Background Rheumatic heart disease (RHD) is the leading cause of cardiovascular morbidity and mortality in children and young adults worldwide. Early detection via echocardiography (echo) enables secondary antibiotic prophylaxis initiation, preventing further Strep A infections—the primary driver of RHD. Artificial intelligence (AI) with handheld devices and rapid training of non-physician healthcare workers could help scale early RHD diagnosis in low-resource settings. This AI model also has potential in scaling strep vaccine safety monitoring in a cost-effective manner. We previously developed a deep learning algorithm using mitral regurgitation color Doppler on standard portable echo machines, achieving 92% sensitivity and 79% specificity. Here, we present an updated single-view handheld echo AI algorithm for RHD diagnosis based on current guidelines.
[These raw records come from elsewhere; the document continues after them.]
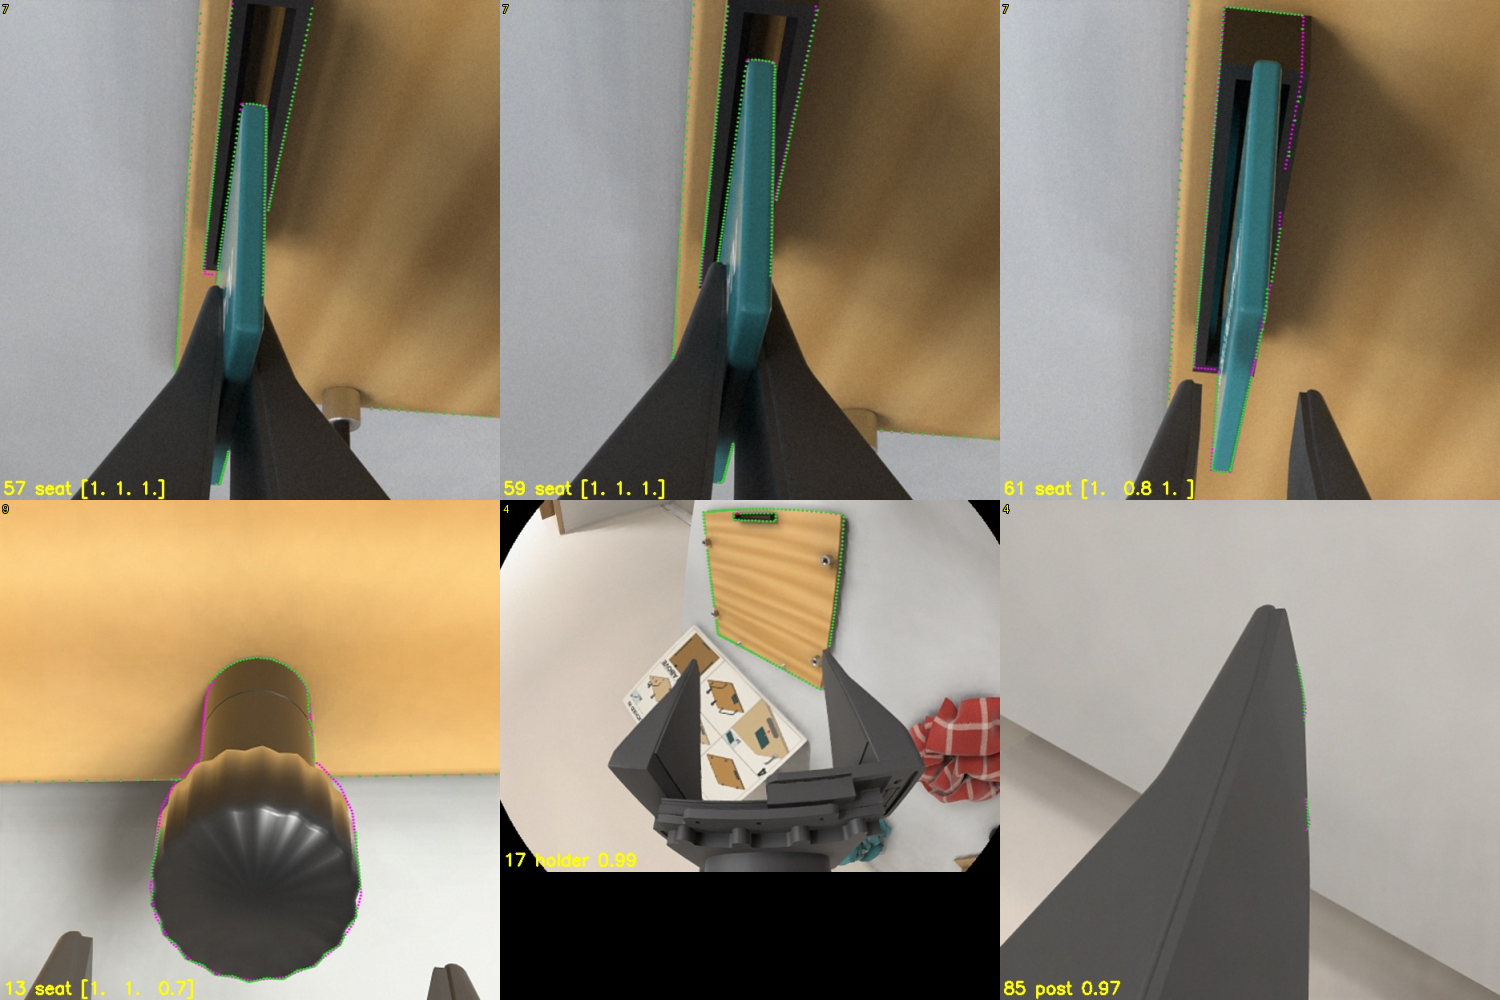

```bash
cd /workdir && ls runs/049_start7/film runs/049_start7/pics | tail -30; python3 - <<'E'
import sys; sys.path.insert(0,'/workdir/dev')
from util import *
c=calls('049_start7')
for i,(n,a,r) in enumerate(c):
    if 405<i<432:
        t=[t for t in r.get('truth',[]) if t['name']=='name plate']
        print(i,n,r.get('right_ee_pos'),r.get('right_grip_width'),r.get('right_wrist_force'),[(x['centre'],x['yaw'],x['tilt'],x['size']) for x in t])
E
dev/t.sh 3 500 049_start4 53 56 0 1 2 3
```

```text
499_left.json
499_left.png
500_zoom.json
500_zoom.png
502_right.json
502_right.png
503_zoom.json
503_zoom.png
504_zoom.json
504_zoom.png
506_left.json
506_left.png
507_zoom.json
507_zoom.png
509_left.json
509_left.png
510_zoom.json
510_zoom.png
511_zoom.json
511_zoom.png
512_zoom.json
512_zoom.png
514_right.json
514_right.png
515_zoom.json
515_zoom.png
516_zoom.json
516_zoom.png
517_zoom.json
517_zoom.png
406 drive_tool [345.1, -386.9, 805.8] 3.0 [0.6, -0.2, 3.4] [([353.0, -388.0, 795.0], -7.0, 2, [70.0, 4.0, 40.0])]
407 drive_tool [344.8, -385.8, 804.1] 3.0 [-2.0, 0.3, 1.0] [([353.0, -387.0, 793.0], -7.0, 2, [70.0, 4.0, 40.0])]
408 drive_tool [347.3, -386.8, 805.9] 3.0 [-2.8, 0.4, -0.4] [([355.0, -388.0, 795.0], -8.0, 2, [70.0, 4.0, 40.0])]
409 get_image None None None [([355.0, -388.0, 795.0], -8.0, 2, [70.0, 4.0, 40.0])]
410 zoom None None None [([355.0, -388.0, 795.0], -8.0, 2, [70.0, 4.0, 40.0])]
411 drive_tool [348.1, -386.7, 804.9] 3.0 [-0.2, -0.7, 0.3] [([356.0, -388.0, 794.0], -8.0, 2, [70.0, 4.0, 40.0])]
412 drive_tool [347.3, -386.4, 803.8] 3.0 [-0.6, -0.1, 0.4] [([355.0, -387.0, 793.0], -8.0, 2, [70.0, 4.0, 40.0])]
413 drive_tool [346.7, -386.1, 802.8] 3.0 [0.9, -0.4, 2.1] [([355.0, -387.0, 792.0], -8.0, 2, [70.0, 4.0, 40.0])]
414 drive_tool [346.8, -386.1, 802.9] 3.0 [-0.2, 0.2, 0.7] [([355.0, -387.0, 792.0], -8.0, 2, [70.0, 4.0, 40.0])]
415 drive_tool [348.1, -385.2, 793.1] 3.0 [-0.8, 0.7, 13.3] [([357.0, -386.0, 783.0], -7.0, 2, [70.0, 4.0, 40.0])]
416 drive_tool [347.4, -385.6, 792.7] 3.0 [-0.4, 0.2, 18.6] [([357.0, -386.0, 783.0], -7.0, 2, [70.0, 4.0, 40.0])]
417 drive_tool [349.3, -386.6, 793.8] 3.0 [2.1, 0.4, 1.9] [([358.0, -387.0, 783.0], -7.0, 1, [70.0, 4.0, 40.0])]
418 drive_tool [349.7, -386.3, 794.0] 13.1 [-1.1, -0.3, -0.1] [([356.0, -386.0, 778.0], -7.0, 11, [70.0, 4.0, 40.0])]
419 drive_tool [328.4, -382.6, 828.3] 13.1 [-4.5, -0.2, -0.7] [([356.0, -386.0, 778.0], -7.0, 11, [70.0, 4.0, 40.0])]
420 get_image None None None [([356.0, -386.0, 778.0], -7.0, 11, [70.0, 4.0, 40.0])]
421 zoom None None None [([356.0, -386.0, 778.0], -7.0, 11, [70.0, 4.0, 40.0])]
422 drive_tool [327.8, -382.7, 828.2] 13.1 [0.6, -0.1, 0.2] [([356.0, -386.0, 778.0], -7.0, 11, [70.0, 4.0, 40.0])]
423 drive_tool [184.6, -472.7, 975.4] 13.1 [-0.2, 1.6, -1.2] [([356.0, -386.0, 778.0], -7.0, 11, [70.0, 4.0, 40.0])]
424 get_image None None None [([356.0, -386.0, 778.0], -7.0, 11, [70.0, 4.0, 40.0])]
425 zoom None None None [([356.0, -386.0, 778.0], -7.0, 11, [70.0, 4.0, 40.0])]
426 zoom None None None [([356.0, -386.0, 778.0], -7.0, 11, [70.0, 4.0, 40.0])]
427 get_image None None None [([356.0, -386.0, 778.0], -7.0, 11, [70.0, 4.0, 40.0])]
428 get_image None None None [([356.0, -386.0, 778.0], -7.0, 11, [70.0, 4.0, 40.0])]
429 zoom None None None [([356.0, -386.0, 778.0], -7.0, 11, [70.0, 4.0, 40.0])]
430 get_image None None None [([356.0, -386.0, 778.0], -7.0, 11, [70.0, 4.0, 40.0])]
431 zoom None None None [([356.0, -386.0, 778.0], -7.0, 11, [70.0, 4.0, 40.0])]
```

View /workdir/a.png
Methods Our model was trained on 849 handheld echos and validated on 212 studies. Using the mitral valve-parasternal long-axis color Doppler view after quality control, we applied knowledge transfer from our prior deep learning algorithm developed from standard echo machines. Results were selected based on maximum accuracy for a balanced outcome.
Results The updated model achieved 82% accuracy (range 78–84%), 82% sensitivity (range 77–87%), and 82% specificity (range 78–86%) in detecting RHD on handheld images. Ventricular systole was identified with 94% accuracy, which is consistent across all models and similar to the results obtained with standard data.
Conclusions Our AI models for RHD diagnosis using single-view handheld echos demonstrate strong performance. This technology holds promise for scaling early RHD detection and strep vaccine safety monitoring globally.